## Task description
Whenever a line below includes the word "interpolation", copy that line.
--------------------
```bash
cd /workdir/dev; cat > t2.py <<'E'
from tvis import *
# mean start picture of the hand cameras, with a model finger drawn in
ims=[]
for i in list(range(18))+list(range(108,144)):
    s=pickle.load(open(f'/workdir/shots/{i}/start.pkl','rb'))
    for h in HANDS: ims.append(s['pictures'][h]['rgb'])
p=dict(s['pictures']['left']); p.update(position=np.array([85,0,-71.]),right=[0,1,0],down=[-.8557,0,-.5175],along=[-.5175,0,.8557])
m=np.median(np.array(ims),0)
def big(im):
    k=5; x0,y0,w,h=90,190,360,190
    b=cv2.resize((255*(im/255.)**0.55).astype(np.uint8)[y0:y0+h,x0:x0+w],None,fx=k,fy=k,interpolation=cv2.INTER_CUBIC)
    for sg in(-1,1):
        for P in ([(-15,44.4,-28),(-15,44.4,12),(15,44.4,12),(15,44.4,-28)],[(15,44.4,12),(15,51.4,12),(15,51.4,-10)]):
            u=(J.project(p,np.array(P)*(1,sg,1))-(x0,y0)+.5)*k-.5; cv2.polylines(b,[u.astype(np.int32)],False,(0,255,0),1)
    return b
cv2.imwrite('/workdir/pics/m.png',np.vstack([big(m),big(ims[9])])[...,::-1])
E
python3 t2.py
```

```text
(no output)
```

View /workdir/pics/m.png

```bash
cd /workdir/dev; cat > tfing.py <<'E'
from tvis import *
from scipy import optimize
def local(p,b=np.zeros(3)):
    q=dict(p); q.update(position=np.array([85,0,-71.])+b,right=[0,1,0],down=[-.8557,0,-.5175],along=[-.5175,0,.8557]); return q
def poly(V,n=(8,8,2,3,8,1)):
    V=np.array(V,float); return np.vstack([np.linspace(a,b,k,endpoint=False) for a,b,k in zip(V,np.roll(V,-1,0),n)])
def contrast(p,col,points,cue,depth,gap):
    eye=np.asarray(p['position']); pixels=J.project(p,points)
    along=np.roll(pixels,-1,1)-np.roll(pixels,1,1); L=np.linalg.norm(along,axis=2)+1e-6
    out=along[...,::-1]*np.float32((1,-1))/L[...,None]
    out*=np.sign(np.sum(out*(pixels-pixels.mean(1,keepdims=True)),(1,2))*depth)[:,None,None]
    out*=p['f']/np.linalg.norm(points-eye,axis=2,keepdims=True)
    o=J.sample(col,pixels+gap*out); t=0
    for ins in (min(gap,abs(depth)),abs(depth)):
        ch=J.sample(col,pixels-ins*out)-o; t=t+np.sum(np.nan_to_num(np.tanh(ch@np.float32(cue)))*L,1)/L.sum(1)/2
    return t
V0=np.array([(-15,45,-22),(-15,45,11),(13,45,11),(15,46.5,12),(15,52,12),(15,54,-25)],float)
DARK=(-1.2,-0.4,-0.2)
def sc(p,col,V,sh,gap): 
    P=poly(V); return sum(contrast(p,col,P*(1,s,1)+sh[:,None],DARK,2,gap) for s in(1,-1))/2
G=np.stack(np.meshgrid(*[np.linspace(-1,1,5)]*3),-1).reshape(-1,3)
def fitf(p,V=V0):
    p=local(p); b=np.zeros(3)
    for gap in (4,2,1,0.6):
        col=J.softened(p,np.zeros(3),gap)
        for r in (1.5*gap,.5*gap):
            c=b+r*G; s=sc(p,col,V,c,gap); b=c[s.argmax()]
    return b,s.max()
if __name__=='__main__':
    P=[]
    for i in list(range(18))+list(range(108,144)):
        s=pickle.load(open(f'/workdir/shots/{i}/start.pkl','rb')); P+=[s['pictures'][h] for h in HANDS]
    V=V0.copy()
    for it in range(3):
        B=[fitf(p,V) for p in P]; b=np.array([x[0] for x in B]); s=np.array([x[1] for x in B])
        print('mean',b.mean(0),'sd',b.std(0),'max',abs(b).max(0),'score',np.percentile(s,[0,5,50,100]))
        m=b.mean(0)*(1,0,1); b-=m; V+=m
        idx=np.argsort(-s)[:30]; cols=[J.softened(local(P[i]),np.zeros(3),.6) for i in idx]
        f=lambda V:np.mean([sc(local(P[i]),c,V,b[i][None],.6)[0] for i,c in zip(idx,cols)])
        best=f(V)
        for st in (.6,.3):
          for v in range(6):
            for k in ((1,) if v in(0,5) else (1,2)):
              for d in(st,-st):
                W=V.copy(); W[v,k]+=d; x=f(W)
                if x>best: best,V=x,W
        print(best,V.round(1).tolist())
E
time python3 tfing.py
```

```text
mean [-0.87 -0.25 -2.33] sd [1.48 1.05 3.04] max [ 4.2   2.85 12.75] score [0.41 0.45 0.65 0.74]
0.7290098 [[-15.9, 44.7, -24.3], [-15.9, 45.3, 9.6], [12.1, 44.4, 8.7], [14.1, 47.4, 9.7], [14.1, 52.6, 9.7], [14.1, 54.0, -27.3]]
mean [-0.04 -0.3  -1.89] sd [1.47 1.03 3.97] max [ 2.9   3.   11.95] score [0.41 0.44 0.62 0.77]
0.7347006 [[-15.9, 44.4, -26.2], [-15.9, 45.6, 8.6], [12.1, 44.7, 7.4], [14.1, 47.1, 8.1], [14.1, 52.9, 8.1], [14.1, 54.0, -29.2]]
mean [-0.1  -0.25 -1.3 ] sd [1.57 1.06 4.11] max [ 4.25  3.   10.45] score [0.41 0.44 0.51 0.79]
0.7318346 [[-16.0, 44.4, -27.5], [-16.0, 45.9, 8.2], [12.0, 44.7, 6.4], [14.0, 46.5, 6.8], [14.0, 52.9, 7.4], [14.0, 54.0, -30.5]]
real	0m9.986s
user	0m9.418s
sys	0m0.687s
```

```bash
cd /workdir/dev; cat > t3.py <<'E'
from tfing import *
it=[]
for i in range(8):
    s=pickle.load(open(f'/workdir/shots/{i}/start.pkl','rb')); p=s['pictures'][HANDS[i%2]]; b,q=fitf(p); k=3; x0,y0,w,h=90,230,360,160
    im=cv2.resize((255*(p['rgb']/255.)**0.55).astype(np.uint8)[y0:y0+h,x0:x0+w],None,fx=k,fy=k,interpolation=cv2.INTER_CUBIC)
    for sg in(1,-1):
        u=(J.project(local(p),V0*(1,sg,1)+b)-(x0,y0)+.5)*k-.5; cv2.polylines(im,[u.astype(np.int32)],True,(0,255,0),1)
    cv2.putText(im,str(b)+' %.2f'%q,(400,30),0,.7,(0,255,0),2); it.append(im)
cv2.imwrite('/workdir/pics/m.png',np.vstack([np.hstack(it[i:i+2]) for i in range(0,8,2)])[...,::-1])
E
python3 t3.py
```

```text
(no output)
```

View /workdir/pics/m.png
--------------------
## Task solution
    b=cv2.resize((255*(im/255.)**0.55).astype(np.uint8)[y0:y0+h,x0:x0+w],None,fx=k,fy=k,interpolation=cv2.INTER_CUBIC)
    im=cv2.resize((255*(p['rgb']/255.)**0.55).astype(np.uint8)[y0:y0+h,x0:x0+w],None,fx=k,fy=k,interpolation=cv2.INTER_CUBIC)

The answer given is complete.